The turning point in Xie's career came with the accession of the Yongle Emperor in the summer of 1402. He is believed to have authored the proclamation announcing the Yongle Emperor's accession to the throne, which helped him gain favor with the new ruler. In August 1402, the Yongle Emperor appointed him as his grand secretary, making him the first of seven grand secretaries since the end of 1402. He was considered the most talented and influential among them. Within a few months, he went from being an insignificant official to one of the monarch's closest advisors. In addition to managing the regular administration, he also played a key role in promoting the Yongle Emperor's policies in education and culture. He was heavily involved in revising the Taizu Shilu (Veritable Records of Emperor Taizu, i.e. the Hongwu Emperor), which aimed to substantiate and justify the Yongle Emperor's claim to the throne. He also participated in the compilation of the Yongle Encyclopedia and, in 1404, along with his colleague Grand Secretary Huang Huai, he oversaw the official examinations in the capital (Nanjing). In May of the same year, he became the head of the Imperial University.

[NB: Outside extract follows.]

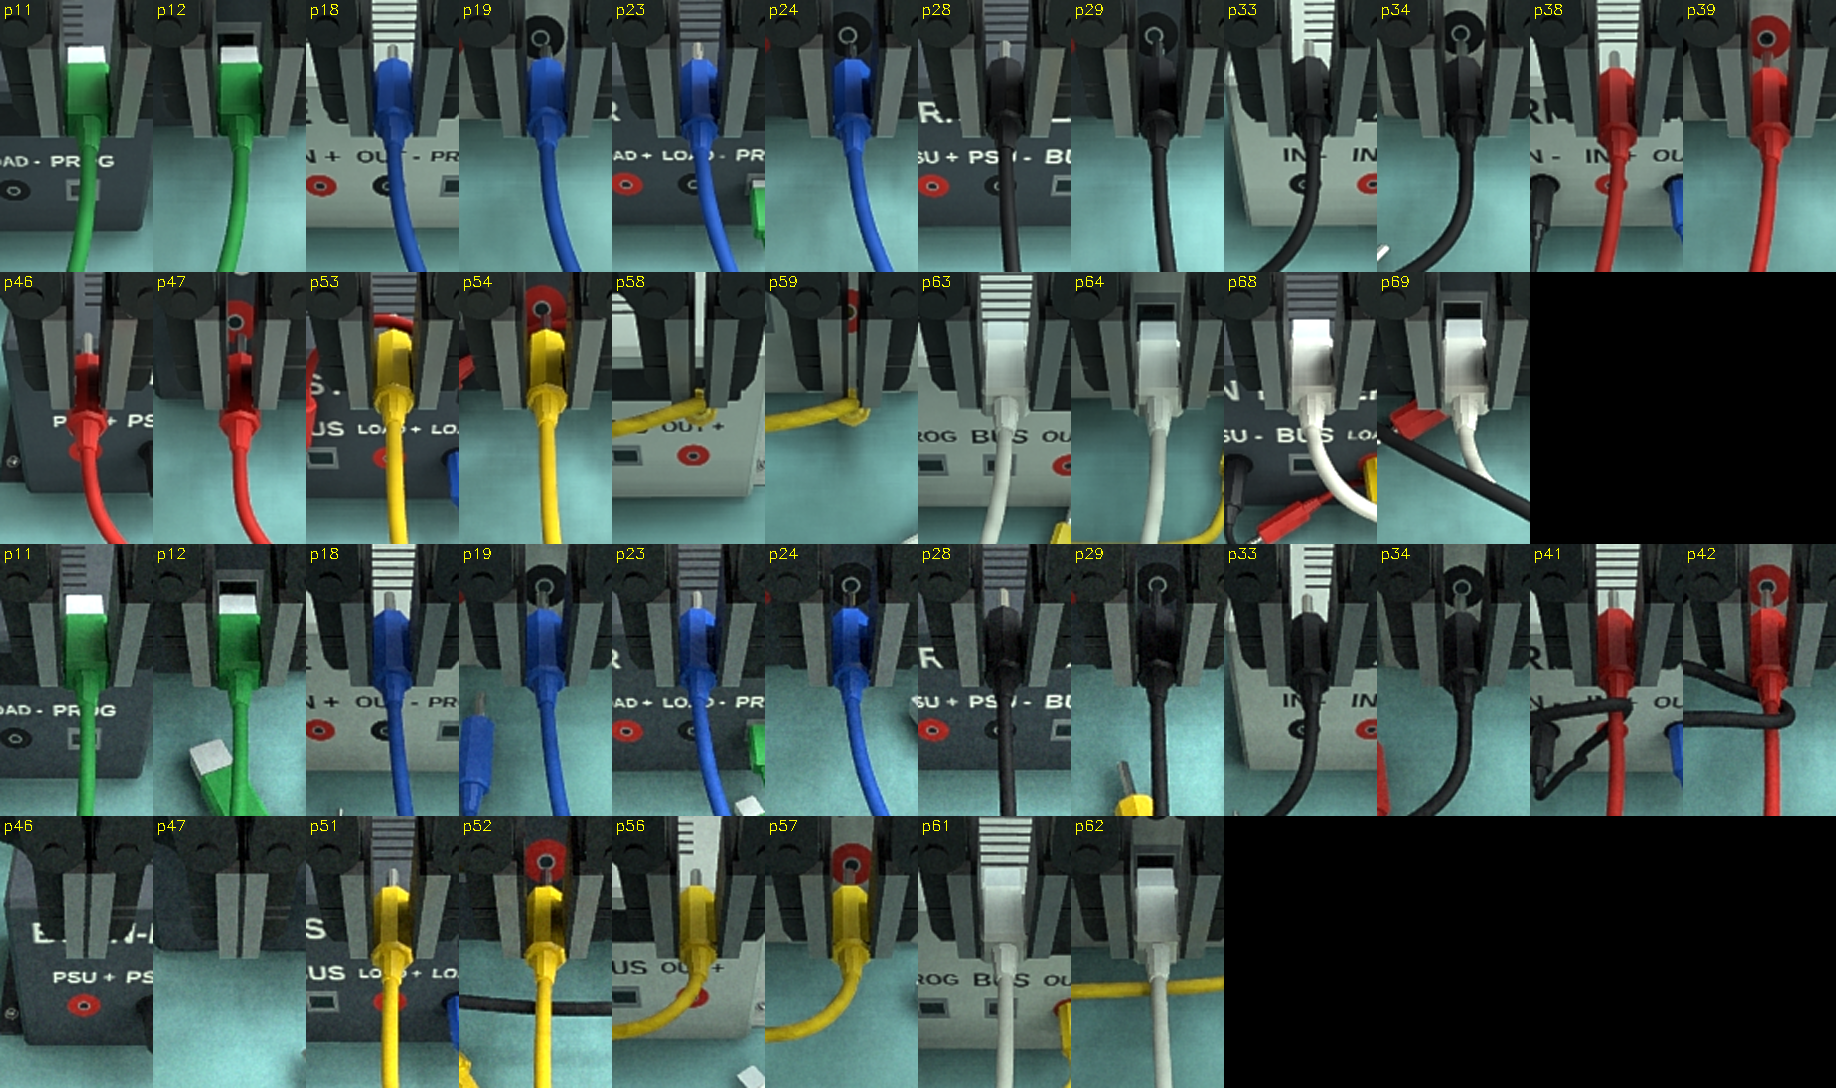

In addition to his high political position, he also gained recognition as a poet and was considered a leading representative of the so-called "cabinet style poetry". His calligraphy was highly admired for its perfection, and he was also known for his expertise in genealogy and history. He was appreciated for his classic yet fresh literary style.

In 1404, Xie strongly advocated for the appointment of the Emperor's eldest son, Zhu Gaochi, as the crown prince. As a result, the grand secretaries began working closely with the crown prince, while also facing animosity from the Emperor's second son, Zhu Gaoxu. In the spring of 1407, Zhu Gaoxu accused Xie of favoring Jiangxi natives in the examinations and because Xie also opposed the war in Đại Việt (present-day northern Vietnam), he was demoted (from the 5a to the 4b rank) and sent to Guangxi as an assistant to the head of a provincial administrative office. The following year, he was transferred even further south to Jiaozhi Province (conquered Đại Việt). Xie returned to the capital three years later, in early 1411, where he was received by the crown prince while the Emperor was in the north. Zhu Gaoxu saw this reception as a violation of the rules and had Xie arrested in June 1411. His family were deported to Liaodong. He was murdered by Embroidered Uniform Guard in 1415.

After the death of the Yongle Emperor, Xie was gradually rehabilitated. In 1424, his family was able to return from exile, and in 1436, they regained their confiscated property. In 1465, the Chenghua Emperor officially rehabilitated Xie, and in January 1591, the Wanli Emperor posthumously honored him with the name Wenyi as an expression of extraordinary recognition.